The Audio Cynic

    Been Down So Long, It Seems Like Up To Me

    Issue 89

    As a parent, I’m used to my references being met with blank stares or an overt “Huh??” from my children.

    But I know I’m getting old when more and more, I encounter the same reactions from regular folks who are otherwise polite. Somehow, “Huh??” is not considered rude. But then, I live in a place where half the adult males wear caps indoors, looking like 12/8ths versions of Beaver Cleaver. So what do I know about etiquette?

    As usual, I digress.

    So: dropping into conversation the phrase used as this article’s title is, these days, met with a laugh—and no sign of recognition. If I cite it as the title of a book by Richard Fariña—yknow, Mimi Fariña’s husband—y’know, Joan Baez’s sister…..

    “Joan WHO?”

    JOAN WHO??


    I get it, I’m old. But how is it that I’m expected to be able to tell the difference between Post Malone and Watsky—I’ll bet I lost you there— but the younger folk around me have no sense of anything that occurred before their birth, especially when it comes to music?

    This is not the standard “bash the millennials” rant: I’ve spent a lot of time defending millennials and twenty-somethings, as I think they’re being left a world of diminished possibilities and an awful lot that’s just completely going to shit…and in general, I find them to be industrious, inventive, and resourceful. They have to be, just to get by.

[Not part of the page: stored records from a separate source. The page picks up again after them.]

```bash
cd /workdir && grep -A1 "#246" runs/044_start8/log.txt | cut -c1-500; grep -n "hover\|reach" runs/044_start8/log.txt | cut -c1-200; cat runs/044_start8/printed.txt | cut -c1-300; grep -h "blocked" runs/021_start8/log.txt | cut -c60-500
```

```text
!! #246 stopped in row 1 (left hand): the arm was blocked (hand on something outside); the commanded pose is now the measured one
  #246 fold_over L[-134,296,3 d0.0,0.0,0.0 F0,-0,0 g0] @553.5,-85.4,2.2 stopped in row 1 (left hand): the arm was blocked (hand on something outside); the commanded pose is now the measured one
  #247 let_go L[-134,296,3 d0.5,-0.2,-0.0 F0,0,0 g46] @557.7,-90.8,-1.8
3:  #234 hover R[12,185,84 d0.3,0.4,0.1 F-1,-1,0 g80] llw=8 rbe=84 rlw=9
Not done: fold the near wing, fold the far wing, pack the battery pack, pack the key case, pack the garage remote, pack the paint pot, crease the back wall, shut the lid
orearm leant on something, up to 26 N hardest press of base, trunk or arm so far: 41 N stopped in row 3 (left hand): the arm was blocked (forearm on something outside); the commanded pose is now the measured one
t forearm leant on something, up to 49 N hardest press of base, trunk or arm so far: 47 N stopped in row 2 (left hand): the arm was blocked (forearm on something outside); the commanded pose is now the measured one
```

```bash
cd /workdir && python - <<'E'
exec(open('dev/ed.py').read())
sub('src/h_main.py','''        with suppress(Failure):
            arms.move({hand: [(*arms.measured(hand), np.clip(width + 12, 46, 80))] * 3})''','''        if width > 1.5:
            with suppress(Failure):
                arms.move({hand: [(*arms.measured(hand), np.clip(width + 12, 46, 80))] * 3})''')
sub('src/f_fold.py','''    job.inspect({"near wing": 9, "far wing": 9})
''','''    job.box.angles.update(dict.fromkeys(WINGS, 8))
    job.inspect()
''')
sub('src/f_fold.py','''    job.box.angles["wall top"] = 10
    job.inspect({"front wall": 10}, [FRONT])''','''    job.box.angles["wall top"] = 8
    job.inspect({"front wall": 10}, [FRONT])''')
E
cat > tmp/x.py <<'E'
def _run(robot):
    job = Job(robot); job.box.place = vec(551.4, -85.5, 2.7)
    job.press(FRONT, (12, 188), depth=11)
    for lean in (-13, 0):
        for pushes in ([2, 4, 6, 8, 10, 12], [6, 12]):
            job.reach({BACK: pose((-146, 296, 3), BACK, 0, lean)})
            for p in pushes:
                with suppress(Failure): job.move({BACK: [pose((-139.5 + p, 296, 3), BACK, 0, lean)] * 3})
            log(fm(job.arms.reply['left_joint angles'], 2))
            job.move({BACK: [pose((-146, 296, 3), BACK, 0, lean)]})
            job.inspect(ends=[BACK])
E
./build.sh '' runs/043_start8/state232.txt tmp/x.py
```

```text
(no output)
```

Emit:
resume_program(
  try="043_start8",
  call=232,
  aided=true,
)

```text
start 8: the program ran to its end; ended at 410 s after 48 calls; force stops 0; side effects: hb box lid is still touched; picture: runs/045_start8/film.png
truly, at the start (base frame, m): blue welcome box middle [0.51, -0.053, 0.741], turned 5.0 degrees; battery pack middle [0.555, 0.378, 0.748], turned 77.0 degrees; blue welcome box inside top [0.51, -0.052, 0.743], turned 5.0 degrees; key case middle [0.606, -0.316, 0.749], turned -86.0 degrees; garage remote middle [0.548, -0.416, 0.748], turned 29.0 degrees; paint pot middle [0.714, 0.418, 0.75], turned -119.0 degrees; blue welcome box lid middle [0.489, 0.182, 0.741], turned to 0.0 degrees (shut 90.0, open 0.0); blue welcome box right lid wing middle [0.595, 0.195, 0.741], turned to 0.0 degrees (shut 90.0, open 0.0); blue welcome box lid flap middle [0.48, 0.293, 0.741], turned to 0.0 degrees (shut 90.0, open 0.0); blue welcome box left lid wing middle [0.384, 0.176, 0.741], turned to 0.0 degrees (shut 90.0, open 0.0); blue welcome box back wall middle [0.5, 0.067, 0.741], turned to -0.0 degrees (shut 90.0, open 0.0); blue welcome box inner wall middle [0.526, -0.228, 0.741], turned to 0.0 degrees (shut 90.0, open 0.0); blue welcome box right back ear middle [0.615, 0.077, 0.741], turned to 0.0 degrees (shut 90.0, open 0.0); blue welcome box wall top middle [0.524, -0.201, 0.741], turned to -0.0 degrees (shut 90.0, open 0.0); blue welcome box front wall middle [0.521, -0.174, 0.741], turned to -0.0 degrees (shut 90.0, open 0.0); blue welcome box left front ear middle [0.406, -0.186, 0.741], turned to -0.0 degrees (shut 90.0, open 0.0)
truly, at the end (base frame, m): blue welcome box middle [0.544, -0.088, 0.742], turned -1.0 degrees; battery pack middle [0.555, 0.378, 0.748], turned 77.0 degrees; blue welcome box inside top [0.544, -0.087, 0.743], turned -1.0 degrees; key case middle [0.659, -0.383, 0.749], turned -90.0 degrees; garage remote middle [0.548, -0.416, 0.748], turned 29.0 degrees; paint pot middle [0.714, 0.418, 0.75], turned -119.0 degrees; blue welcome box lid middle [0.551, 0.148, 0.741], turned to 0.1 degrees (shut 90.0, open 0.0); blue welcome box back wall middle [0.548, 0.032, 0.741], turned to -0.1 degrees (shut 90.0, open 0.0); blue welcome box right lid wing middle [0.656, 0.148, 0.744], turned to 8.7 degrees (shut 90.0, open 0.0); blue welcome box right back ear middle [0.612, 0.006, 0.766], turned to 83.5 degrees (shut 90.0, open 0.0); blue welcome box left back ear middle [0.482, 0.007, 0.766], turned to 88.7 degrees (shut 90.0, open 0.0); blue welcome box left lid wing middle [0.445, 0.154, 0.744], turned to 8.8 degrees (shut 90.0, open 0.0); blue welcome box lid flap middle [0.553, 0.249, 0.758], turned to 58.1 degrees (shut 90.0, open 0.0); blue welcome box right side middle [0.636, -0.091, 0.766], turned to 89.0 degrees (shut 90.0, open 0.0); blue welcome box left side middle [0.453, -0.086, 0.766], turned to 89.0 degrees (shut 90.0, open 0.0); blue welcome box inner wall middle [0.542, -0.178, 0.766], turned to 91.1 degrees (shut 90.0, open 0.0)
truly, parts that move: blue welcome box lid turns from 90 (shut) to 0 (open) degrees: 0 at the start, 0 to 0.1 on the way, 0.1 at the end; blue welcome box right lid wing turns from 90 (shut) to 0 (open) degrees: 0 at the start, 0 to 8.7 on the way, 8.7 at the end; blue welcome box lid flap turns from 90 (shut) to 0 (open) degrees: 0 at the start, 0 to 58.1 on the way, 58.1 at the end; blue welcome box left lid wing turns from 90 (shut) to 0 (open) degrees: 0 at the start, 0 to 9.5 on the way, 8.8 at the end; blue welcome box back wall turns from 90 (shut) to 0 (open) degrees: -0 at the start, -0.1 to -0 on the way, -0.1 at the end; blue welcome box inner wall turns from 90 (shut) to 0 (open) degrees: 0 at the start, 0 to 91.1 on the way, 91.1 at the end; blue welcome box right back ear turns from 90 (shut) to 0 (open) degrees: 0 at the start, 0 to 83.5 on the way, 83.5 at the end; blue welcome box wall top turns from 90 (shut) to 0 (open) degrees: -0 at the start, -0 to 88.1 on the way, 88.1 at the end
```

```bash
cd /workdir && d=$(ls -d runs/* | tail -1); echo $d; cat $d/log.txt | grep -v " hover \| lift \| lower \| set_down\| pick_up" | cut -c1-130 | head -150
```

    So—here’s something that’s either amusing or pathetic—you be the judge: I’ve often gone to trivia nights at bars and restaurants, gone up to a group of —umm, youngsters, and asked: “do you need somebody who can answer questions about things that happened before 1990?”

    About a dozen times, the answer has been, “sure!” And I’ve helped those teams to kick ass. The other times? Yes, I’ve gotten that look as though I were some type of creeper, and they turn back to their frou-frou fruit-infused beers. It’s a percentage game, like everything else.

    There are basically two schools of thought regarding historical awareness. On one side is Henry Ford’s “history is bunk”–but keep in mind this is the man who, when faced with Chevrolet’s six-cylinder engine (introduced to compete against his four-cylinder Model T), said, “I’ve got no use for an engine that has more cylinders than a cow has teats.”

    Yup, he said that. Look it up. You think Elon Musk is nuts? Read a little Ford history.

    The other side of historical awareness is George Santayana’s “those who cannot remember the past are condemned to repeat it”—which, like most well-known statements, has been misstated and spun in innumerable ways through the decades.

    As usual, I agree with both— sorta. Being unaware of history has clearly caused some of the issues we face today; at the same time, I think it’s foolish to feel constrained by the precedents of history.

    I really shouldn’t be shocked when someone in their twenties doesn’t recognize the name of Joan Baez. I remember rolling my eyes at my parents’ infatuation with big band and schmaltzy instrumental music, and only begrudgingly learned the names of Tommy Dorsey and my father’s inexplicable favorite, Carmen Cavallaro.

    The flip side to not knowing Baez, is me not being able to tell the difference between dubstep and regular EDM, or bachata from reggaeton. I try, but they all run together for me.

    I imagine my kids try as well, but somehow all the “whiny white chicks”—their global term for everyone from Baez to Joni Mitchell to Aimee Mann—run together for them.

    I guess the moral of the story is that when you can’t tell when “millennial” stops and “Gen Z” begins, you shouldn’t be too critical of other people’s unawareness.

    …but that doesn’t mean I’m not going to be the graying curmudgeon who yells, “you damn kids! GET OFF MY LAWN!”